Эта стычка забрала у Пертурабо все силы. Он тяжело выдохнул и потер рукой голову; в глаза словно насыпали песка, и отчаянно хотелось выпить. Жестокость, которую излучали его триархи, сопровождалась дурманящим запахом боевых стимуляторов и феромонов агрессии — химические предвестники битвы, которая так и не произошла. Кроагер был разочарован, что не пролилось еще больше крови; кулаки Фалька были сжаты в предвкушении убийства. Один Форрикс, казалось, чувствовал себя неуютно и теперь собирал разбитые останки титана.

— Ты чем-то обеспокоен, мой триарх? — спросил его Пертурабо.

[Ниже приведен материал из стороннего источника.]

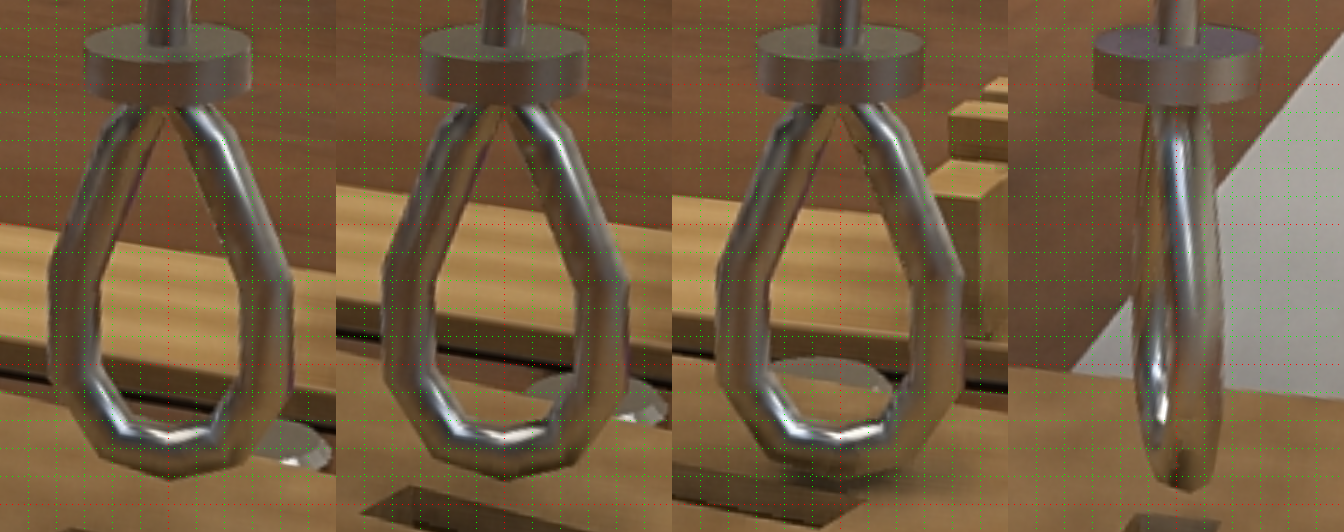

— Не знаю почему, но я всегда ненавидел эту модель, — сказал Форрикс. — Хотя мне жаль, что она разбилась.

— Я не об этом. Ты думаешь, я поступил неправильно, избив Фулгрима?

— Нет.

— Ты не умеешь врать, Форрикс.

— Я не думаю, что вы поступили неправильно, ударив его. Но зачем было унижать его перед его же воинами?

— Фулгриму нужно было преподать урок, — сказал Кроагер.

— Это так, — согласился Форрикс, подбирая крохотное зубчатое колесо и медленно вертя его между большим и указательным пальцами. — Но не стоит держать в доме кошку, с которой собираешься содрать шкуру.